Mary Higgins Clark, the bestselling and prolific mystery writer who earned the nickname the “Queen of Suspense,” has died at the age of 92.
Clark’s publisher Simon & Schuster announced the author’s death Friday, revealing she died of natural causes in Naples, Florida.
“It is with deep sadness we say goodbye to the ‘Queen of Suspense’ Mary Higgins Clark, author of over 40 bestselling suspense titles,” Simon & Schuster tweeted. “She passed away peacefully this evening, January 31, at the age of 92 surrounded by family and friends.”
“Nobody ever bonded more completely with her readers than Mary did,” Clark’s longtime editor Michael Korda said in statement (via The Associated Press). “She understood them as if they were members of her own family. She was always absolutely sure of what they wanted to read — and, perhaps more important, what they didn’t want to read — and yet she managed to surprise them with every book.”

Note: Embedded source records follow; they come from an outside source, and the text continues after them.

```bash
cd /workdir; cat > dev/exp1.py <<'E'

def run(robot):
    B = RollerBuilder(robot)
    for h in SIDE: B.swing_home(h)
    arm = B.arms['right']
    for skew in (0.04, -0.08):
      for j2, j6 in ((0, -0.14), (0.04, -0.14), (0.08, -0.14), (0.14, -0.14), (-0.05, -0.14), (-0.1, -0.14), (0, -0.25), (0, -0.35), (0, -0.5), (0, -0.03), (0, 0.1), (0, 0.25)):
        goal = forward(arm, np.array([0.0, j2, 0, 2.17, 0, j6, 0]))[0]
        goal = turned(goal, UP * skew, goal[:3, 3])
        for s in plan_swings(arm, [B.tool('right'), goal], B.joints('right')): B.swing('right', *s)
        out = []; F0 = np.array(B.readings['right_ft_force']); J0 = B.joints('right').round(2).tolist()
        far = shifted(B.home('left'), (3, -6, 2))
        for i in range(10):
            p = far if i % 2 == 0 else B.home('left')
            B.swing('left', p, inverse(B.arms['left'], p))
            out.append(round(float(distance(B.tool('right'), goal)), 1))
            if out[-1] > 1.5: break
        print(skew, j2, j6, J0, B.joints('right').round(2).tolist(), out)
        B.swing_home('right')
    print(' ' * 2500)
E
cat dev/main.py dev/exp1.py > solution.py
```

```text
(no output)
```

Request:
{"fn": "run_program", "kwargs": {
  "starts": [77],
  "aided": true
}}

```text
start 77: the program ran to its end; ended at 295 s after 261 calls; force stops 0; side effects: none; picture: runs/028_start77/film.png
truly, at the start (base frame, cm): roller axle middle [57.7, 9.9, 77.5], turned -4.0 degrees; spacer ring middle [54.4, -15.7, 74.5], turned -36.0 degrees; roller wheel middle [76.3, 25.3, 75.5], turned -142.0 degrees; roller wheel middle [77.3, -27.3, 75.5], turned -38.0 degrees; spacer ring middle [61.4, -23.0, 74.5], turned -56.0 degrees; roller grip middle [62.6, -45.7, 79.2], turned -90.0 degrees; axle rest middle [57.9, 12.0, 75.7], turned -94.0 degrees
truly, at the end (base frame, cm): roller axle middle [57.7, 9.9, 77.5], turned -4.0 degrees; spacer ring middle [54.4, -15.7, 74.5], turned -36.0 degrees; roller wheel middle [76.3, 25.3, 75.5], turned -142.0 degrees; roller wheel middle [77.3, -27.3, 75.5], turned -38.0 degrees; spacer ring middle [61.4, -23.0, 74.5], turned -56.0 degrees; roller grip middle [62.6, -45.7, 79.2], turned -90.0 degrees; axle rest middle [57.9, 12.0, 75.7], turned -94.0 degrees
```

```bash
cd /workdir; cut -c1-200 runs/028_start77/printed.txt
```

Clark penned nearly 40 novels and sold over 100 million copies over a career that began in earnest in the mid-Sixties after her husband Warren Clark died of a heart attack in 1964 and left her widowed with five children. Although her first novel – Aspire to the Heavens, a fictionalized romantic tale about George and Martha Washngton – was unsuccessful, Clark’s first suspense novel 1975’s Where Are the Children? became an instant bestseller; while she sold that manuscript to Simon & Schuster for $3,000, her next novel, 1977’s A Stranger Is Watching, was purchased for $1.5 million.
Clark soon became one of the mystery genre’s most successful and applauded authors: Among Clark’s many awards include Grand Master status from the Mystery Writers of America, the International Crime Writers’ First Lady of Mystery award, the Grand Prix de Literature Policière and more.
The author is credited with penning 38 suspense novels, four short story collections, a historical novel, a memoir, two children’s books and a series of novels co-written with her daughter, mystery writer Carol Higgins Clark.
Mystery writer Harlan Coben turned to Twitter to pay tribute to Clark, who he called “a generous mentor, hero, colleague, and friend.”
“Mary loved being a writer — and she loved her readers. She was kind to all. She was wonderful company and hilarious and warm and giving. She was supernaturally charismatic. She lit up every room she entered. And WHERE ARE THE CHILDREN was a game-changer,” Coben wrote.
“Mary was widowed in her thirties and left to raise five young children on her own while working a full-time job to support them. She wrote from 5am to 7am at her kitchen table and then woke her kids for school. Don’t whine you don’t have time to write.”
Coben added that David Foster Wallace once told him that Where Are the Children? was “one of the scariest fucking books I’ve ever read.”